Blockchain. It’s a word that gets thrown around a lot when discussing bitcoin and cryptocurrency, but it’s not necessarily one that is well understood.
When the mysterious Satoshi Nakamoto first outlined those concepts in bitcoin’s 2008 white paper, he created a technology that could revolutionize money, data storage, trust and transactions forever. As the hype around bitcoin dies down — slipping from its mid-December highs of nearly $20,000 to a current price of $11,231 — it could be blockchain that outlives the cryptocurrency.
Proponents of blockchain tout its “trustless” structure, which has huge potential for other applications. It has the benefits of decentralization, where you’re not held ransom to a single party, while also removing the need to trust random miners, because the rest of the network has to agree on the updates. Rob Gowers and Jukka Aminoff, academics from Anglia Ruskin University, explained it in an essay published on The Conversation as such:
The beauty of blockchain is that something can be unique and stored digitally with ease, without needing an equivalent in the real world. For example, things like contracts, wills, deeds and share certificates might only require a piece of code stored on the blockchain that represents the exchange. Instead of a trusted intermediary verifying transactions, the computers of the shared network of bitcoin users themselves perform the verification at no cost to those involved in the transaction.
It’s best to think of the blockchain as a distributed ledger, a kind of shared, incorruptible digital record book that keeps track of every transaction. All activity conducted with bitcoin is held in this public record, available for everyone to see. It’s held on computers all over the world, meaning there’s no central server to hack or attack.
When a new transaction is made, it’s written into a block, which is linked to the most recent block and updates the ledger. This means there’s a network-wide consensus about which transactions took place when, and attacking one host would fail to make a change to the network that gets distributed across the board. It also means that once a block is added to the chain, it can never be changed.

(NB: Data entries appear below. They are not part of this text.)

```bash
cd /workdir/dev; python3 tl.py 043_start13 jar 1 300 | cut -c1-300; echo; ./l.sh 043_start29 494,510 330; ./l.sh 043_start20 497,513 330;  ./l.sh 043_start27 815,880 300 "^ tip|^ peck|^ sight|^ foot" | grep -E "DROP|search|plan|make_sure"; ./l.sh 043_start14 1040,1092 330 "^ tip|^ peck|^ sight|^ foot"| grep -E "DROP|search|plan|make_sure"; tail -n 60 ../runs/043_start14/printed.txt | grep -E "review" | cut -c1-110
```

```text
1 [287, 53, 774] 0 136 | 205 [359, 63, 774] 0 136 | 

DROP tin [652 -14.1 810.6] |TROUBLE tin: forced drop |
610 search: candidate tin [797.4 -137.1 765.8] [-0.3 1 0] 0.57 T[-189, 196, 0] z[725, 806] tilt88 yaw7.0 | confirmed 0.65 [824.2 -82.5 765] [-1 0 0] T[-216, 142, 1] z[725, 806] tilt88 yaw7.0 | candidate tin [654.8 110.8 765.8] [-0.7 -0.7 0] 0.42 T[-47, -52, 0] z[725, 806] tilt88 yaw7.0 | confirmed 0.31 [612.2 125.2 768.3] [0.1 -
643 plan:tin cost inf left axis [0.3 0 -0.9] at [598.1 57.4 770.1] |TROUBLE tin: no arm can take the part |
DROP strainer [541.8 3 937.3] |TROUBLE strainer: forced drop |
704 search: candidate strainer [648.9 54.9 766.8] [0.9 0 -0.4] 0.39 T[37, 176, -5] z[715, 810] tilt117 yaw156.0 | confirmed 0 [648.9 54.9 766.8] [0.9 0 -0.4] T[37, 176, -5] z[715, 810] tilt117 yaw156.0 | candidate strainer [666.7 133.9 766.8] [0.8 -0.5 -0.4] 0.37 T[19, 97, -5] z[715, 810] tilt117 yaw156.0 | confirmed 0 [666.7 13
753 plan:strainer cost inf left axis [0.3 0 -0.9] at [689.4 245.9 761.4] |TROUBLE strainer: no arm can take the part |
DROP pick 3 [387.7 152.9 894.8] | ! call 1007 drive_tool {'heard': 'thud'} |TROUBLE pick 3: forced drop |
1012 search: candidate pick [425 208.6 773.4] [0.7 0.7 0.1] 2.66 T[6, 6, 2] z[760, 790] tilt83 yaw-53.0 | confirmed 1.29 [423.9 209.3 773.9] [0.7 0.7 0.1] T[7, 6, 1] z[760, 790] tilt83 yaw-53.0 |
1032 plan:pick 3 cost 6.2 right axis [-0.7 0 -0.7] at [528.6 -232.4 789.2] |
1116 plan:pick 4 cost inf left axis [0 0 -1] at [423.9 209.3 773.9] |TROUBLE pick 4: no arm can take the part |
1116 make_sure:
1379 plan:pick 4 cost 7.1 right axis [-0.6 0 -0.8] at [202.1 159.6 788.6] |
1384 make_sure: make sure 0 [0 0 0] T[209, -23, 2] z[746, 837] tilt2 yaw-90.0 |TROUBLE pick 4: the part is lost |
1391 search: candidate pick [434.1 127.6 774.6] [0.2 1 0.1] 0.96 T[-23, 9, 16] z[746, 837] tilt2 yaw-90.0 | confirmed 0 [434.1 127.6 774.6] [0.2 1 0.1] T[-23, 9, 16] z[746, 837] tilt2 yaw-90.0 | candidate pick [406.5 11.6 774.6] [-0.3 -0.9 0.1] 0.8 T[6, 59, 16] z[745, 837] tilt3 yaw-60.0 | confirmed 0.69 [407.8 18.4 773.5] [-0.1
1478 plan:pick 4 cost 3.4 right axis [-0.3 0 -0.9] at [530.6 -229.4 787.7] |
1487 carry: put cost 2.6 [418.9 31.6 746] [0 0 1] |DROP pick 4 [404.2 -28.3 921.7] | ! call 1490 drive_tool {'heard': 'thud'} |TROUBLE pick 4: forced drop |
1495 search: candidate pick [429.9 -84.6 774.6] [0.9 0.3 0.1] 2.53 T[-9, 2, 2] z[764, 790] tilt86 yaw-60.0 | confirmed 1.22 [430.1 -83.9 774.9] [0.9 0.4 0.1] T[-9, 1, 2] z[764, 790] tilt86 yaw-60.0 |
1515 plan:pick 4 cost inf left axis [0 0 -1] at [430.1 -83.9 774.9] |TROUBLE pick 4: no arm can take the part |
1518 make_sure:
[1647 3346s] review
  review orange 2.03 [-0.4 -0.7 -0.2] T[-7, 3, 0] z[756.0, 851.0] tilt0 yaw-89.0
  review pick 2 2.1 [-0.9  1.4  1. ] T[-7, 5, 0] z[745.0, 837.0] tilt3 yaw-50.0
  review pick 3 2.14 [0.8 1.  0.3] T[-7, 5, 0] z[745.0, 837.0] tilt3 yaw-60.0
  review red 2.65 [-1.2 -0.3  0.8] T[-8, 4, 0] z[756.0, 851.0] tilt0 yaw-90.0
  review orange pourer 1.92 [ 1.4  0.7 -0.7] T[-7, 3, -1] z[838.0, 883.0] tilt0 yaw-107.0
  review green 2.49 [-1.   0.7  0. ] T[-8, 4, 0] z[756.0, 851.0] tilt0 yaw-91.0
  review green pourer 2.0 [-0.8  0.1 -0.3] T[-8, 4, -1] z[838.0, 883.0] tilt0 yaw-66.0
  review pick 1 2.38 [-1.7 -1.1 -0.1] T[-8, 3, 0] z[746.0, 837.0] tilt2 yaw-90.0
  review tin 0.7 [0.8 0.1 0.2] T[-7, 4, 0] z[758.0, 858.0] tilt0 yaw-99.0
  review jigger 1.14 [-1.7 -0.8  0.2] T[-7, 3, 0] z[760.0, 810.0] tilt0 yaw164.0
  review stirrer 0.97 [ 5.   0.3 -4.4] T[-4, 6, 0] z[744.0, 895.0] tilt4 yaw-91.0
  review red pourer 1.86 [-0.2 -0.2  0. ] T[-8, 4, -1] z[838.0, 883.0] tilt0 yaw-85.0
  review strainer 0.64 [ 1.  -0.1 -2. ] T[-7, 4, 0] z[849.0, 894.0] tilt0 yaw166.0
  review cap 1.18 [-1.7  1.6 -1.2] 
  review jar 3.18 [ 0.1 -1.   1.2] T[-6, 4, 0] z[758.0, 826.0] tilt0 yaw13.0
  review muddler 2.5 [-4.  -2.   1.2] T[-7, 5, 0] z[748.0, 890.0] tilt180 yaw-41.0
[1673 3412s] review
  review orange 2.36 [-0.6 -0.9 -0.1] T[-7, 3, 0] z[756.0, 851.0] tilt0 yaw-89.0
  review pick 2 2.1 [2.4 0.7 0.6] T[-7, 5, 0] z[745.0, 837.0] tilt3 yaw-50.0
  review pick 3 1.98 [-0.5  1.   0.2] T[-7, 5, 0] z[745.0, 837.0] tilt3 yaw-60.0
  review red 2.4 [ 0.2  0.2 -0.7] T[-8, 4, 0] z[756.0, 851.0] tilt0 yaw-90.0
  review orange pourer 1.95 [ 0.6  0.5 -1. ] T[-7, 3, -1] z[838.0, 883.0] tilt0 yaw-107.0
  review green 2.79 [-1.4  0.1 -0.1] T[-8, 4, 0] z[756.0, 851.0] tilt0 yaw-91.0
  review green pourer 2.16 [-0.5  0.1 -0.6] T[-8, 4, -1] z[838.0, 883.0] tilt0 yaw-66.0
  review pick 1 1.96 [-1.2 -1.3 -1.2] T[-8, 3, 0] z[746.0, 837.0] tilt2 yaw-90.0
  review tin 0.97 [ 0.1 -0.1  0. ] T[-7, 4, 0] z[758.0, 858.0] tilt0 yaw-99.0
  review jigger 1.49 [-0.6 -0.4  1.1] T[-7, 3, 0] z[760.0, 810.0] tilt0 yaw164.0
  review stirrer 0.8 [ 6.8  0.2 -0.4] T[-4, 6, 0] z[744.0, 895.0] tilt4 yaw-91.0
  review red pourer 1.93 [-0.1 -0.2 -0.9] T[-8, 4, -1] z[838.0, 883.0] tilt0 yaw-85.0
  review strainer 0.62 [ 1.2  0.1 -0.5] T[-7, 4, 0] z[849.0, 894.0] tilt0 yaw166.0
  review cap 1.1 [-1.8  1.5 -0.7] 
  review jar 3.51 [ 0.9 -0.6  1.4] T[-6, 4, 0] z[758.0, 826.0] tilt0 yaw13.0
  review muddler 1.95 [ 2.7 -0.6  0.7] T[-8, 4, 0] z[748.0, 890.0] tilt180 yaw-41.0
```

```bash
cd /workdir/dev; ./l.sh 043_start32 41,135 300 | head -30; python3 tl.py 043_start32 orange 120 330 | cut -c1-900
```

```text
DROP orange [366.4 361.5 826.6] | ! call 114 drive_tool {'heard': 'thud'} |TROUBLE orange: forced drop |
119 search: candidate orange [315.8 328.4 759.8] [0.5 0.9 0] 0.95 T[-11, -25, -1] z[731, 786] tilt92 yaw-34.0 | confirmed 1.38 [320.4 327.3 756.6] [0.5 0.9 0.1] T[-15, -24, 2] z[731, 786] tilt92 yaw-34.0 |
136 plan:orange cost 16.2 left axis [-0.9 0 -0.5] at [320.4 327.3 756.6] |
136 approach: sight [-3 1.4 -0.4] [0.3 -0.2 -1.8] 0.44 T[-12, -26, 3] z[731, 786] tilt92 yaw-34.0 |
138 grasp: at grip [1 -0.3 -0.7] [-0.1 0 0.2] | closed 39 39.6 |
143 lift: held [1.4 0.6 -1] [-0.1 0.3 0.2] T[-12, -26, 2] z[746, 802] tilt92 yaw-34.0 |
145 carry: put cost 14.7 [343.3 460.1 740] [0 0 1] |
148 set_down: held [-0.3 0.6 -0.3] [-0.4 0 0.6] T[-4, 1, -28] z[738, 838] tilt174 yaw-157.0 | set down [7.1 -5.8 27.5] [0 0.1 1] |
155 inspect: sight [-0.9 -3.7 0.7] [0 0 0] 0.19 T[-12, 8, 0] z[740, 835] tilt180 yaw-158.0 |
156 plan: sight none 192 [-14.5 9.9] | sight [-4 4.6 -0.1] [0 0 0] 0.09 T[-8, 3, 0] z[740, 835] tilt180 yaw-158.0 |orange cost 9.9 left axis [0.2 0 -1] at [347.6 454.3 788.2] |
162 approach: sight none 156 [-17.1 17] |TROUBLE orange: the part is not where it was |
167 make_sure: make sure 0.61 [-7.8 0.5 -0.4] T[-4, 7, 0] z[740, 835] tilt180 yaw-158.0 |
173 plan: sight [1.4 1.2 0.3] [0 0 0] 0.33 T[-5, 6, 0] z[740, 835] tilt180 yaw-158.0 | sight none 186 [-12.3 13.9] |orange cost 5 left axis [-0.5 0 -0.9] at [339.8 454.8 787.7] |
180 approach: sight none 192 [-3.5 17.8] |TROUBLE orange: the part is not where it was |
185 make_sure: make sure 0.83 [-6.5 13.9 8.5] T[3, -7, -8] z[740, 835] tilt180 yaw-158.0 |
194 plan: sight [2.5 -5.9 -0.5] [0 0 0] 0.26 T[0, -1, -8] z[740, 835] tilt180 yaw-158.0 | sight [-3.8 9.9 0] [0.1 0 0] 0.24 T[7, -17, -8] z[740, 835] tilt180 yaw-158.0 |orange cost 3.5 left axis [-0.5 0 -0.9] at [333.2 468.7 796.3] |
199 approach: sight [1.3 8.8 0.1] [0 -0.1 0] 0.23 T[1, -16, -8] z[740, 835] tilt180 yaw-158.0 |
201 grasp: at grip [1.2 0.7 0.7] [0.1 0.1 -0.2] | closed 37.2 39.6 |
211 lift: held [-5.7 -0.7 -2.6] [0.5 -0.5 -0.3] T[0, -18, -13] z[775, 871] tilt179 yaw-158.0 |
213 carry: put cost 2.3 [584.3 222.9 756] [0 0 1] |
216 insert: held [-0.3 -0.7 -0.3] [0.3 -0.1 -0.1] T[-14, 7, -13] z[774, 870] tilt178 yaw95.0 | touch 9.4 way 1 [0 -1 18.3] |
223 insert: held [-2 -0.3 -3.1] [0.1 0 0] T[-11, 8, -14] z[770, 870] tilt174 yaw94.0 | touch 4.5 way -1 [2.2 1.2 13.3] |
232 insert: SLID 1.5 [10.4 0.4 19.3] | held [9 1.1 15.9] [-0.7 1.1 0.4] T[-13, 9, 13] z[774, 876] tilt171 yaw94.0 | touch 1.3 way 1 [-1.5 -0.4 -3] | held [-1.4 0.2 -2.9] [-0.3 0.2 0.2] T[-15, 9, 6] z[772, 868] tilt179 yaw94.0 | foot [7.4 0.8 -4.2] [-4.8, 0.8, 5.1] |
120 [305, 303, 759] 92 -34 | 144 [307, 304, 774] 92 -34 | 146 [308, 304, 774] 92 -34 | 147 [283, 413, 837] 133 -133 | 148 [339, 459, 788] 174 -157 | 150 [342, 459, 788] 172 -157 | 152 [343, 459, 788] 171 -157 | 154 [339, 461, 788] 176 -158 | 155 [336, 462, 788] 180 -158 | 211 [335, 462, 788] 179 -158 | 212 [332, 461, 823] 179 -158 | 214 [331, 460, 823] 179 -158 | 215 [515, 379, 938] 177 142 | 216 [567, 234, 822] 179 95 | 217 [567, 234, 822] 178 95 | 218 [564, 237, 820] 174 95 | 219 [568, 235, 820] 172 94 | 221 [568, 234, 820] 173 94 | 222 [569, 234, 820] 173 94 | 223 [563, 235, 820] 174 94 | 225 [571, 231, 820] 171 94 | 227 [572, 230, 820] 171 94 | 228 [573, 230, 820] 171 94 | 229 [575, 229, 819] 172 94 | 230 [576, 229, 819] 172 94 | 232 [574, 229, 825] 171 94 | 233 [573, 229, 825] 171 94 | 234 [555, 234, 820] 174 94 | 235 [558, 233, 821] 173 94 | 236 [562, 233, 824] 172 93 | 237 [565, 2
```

In the case of bitcoin, “miners” set computers to work powering this network by verifying transactions on the network, bundling them up, linking it up to the previous block using advanced cryptography, and then trying to solve what’s called the proof-of-work problem. This is to show the amount of work done to find a hash that’s acceptable, and it’s meant to be difficult as a way of showing that the miner used a good amount of processing power.
Their reward for the hard work comes in the form of bitcoins, giving them an incentive to power the blockchain. It’s not the only way to run a blockchain, and it’s been criticized as energy-wasteful, but it helps explain how a blockchain works in practice, and it points to how there are applications far beyond what bitcoin has become.
Blockchain could revolutionize a number of seemingly familiar ideas. Everipedia, which counts Wikipedia co-founder Larry Sanger among its supporters, aims to put an encyclopedia on the blockchain, creating a decentralized repository impervious to blokcing.
Siglo enables phone users in developing markets to receive free data allowance exchanged on the blockchain by displaying ads on the phone. ParagonCoin uses the blockchain to store information about cannabis distributors, enabling applications like supply chain tracking to store lab and harvest data.
It’s not just individuals and businesses exploring the potential. Estonia’s e-Residency initiative, which has already signed up over 27,000 people from 143 countries in a virtual form of citizenship since its 2014 launch, also has big plans for blockchain. The system enables members to set up businesses, raise capital and more in a secure government-backed program. Kaspar Korjus, director of the initiative, outlined three possible crypto tokens in December that could benefit e-Residency. One of these, the “identity estcoin,” uses the blockchain to securely verify a user’s identity in online transactions.
Although it could well turn out that Bitcoin’s best days are in the past, blockchain’s time could still yet come.